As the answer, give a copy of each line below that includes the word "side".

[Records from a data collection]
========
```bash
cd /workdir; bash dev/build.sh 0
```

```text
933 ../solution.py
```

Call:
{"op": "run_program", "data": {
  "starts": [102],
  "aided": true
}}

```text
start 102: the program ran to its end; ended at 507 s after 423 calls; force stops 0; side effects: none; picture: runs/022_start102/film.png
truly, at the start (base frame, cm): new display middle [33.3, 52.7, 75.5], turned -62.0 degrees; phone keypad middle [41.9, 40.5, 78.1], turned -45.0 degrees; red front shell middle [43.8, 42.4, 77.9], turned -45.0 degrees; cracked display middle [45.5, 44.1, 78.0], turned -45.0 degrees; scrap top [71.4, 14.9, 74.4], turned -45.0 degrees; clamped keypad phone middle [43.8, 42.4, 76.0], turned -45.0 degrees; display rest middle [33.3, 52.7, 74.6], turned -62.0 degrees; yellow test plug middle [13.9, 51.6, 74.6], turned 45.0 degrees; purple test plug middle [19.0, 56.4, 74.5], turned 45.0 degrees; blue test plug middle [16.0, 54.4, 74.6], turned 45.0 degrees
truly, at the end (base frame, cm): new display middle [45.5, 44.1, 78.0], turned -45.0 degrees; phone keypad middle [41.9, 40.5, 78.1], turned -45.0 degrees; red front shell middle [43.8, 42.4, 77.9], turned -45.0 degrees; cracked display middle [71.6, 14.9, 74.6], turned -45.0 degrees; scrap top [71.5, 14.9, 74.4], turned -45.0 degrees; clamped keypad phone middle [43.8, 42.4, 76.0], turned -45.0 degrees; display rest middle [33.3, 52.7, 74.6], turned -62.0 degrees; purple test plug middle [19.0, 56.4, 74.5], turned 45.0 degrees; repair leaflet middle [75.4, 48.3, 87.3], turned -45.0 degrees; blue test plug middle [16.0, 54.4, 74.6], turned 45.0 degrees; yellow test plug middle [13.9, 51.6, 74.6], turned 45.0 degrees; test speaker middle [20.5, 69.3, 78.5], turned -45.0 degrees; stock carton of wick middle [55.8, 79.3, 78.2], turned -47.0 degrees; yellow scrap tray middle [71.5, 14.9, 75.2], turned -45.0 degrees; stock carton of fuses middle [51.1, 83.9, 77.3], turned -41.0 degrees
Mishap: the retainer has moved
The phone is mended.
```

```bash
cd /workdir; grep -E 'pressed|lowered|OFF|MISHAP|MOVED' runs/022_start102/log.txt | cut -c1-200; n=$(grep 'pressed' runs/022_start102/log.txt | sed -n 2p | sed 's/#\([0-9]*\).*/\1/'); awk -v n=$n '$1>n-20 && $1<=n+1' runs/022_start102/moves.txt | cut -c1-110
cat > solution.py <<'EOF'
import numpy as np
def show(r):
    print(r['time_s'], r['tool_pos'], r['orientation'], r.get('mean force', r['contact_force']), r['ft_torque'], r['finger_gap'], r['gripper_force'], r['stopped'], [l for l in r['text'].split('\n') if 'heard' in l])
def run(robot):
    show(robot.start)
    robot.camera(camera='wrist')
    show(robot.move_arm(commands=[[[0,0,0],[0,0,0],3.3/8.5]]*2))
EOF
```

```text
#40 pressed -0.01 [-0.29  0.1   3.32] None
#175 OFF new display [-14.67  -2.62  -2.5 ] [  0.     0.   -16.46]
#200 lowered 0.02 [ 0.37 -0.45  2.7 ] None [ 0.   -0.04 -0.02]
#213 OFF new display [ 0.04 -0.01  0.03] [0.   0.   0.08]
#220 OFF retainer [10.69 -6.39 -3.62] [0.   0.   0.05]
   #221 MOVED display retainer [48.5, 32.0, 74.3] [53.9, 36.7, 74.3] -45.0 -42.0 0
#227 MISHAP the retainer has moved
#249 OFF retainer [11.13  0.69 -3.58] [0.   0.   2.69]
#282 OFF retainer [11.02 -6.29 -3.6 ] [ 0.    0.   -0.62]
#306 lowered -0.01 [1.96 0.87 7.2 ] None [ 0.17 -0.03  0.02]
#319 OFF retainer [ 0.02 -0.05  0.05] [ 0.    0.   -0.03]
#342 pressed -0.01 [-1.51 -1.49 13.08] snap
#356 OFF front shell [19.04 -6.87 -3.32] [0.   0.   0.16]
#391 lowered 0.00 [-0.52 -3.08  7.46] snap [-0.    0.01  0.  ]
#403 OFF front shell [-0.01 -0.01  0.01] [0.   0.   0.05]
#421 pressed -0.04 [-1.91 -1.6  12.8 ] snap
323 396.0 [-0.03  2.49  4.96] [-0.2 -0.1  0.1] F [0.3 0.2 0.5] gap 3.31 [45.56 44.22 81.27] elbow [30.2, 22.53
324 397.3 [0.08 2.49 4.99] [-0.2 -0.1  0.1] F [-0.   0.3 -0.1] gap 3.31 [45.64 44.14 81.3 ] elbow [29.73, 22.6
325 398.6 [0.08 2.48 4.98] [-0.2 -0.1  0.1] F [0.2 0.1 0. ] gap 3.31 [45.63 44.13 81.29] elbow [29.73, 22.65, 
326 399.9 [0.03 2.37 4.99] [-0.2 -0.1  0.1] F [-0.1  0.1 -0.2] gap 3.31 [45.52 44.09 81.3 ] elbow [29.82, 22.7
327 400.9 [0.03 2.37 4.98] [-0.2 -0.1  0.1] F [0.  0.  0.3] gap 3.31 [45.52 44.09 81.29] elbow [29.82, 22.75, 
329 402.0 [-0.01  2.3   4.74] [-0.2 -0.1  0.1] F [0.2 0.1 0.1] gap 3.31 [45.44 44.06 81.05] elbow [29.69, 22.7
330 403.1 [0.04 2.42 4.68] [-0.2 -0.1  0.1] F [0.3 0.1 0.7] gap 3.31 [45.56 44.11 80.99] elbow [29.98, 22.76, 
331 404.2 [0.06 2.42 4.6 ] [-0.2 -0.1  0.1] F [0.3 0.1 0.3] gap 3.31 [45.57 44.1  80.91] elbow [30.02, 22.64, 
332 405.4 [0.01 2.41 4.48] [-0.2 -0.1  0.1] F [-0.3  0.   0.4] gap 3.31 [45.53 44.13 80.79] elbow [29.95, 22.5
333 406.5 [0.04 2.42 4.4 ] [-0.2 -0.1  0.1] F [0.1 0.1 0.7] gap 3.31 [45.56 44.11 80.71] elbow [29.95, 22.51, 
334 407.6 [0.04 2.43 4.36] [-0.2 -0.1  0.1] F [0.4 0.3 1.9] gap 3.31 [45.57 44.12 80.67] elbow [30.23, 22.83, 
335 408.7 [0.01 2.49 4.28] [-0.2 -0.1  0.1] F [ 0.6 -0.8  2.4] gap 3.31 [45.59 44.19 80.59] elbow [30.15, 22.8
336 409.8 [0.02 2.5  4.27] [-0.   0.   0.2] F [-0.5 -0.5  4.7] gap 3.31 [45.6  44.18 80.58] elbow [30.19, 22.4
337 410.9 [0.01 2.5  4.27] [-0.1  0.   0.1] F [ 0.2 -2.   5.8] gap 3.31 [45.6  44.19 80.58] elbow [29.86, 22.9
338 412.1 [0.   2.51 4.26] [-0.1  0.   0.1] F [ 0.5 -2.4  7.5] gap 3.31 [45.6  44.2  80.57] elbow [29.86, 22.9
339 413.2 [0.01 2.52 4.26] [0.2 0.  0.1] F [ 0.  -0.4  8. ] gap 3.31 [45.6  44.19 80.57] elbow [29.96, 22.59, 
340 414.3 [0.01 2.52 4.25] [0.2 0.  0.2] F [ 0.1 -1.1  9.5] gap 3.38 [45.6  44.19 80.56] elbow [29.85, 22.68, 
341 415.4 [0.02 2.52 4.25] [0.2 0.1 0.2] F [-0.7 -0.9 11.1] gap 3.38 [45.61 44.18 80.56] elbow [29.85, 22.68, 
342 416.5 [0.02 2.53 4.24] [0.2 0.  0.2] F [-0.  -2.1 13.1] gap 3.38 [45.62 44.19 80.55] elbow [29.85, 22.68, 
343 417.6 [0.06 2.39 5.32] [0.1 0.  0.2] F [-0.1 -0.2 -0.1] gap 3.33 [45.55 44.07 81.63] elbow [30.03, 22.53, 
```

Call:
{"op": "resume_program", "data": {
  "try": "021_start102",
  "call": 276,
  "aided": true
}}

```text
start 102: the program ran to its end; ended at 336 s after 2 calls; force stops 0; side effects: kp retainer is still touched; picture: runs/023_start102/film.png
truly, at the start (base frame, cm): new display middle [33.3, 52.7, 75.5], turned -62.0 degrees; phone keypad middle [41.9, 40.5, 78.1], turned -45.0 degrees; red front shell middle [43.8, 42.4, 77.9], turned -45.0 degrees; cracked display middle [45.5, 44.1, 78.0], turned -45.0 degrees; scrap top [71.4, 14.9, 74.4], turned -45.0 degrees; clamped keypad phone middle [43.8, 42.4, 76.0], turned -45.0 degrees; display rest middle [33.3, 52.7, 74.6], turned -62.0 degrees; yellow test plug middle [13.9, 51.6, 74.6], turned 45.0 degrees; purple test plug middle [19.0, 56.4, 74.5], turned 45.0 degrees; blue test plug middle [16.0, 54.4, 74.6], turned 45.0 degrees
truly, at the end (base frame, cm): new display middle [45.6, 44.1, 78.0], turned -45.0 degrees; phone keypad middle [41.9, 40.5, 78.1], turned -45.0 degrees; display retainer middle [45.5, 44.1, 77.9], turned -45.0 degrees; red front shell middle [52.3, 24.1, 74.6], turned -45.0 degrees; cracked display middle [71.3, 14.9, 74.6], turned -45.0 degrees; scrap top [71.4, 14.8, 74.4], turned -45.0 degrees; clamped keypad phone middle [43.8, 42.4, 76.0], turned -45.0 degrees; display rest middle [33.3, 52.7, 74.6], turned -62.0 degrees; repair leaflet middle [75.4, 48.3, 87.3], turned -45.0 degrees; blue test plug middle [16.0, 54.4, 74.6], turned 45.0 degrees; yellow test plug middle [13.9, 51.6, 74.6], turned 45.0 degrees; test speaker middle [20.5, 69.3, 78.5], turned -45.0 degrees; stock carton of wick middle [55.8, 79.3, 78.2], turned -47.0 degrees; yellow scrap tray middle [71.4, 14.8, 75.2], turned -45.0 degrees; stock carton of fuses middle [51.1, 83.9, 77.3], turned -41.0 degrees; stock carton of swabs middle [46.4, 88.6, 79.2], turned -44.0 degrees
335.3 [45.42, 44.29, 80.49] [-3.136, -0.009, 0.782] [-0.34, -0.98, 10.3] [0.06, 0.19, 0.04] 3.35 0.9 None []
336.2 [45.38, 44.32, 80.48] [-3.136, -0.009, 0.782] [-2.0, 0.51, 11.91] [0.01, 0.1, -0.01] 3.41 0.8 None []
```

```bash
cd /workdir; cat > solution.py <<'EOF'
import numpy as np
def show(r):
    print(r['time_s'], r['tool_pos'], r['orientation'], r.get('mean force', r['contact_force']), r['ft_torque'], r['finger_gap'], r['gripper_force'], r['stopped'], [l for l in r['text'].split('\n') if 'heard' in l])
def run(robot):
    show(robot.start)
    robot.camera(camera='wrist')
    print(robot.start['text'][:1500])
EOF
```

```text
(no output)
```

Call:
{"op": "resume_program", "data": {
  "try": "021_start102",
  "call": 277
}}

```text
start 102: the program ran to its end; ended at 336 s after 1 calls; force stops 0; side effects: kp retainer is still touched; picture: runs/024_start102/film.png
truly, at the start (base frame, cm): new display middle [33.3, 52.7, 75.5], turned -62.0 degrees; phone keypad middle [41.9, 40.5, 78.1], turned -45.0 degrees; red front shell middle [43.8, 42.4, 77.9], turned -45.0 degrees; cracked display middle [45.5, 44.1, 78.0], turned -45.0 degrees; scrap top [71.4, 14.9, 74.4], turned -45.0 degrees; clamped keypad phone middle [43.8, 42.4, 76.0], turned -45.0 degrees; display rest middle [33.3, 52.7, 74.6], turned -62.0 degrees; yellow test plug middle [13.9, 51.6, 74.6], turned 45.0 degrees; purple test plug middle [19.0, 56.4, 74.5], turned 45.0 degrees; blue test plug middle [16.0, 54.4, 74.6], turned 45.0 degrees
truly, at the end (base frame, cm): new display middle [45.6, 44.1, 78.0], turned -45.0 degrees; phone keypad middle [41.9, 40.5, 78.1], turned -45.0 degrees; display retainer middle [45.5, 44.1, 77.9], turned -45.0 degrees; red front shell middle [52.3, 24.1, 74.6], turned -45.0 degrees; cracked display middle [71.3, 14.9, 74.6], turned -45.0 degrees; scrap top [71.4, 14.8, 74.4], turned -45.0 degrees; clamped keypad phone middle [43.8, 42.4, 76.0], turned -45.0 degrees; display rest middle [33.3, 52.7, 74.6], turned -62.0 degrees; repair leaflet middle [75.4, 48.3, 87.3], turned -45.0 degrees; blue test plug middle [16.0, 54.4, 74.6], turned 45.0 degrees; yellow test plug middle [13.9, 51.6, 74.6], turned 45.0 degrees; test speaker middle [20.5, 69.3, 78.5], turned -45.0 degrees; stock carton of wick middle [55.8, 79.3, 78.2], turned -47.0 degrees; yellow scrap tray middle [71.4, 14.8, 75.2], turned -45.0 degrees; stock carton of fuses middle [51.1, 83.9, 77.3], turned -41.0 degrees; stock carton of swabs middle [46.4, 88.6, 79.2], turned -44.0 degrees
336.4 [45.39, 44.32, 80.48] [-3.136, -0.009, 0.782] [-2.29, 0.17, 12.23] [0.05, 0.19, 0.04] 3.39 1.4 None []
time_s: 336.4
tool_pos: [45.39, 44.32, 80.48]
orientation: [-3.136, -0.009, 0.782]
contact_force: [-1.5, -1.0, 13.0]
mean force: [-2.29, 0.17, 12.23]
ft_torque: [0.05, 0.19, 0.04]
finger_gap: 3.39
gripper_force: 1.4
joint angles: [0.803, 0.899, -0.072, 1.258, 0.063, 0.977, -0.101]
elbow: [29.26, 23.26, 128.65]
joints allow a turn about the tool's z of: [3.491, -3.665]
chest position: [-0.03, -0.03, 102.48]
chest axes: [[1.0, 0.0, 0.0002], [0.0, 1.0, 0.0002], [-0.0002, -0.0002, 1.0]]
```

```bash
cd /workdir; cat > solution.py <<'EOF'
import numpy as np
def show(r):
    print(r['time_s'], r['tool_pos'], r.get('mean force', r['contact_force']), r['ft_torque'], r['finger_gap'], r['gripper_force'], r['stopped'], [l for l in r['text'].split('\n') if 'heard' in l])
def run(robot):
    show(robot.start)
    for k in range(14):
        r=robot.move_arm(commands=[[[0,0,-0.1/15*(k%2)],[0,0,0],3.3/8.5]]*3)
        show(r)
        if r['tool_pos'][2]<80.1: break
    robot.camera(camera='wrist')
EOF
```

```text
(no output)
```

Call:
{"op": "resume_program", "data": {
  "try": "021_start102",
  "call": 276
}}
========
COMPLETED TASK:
start 102: the program ran to its end; ended at 507 s after 423 calls; force stops 0; side effects: none; picture: runs/022_start102/film.png
start 102: the program ran to its end; ended at 336 s after 2 calls; force stops 0; side effects: kp retainer is still touched; picture: runs/023_start102/film.png
start 102: the program ran to its end; ended at 336 s after 1 calls; force stops 0; side effects: kp retainer is still touched; picture: runs/024_start102/film.png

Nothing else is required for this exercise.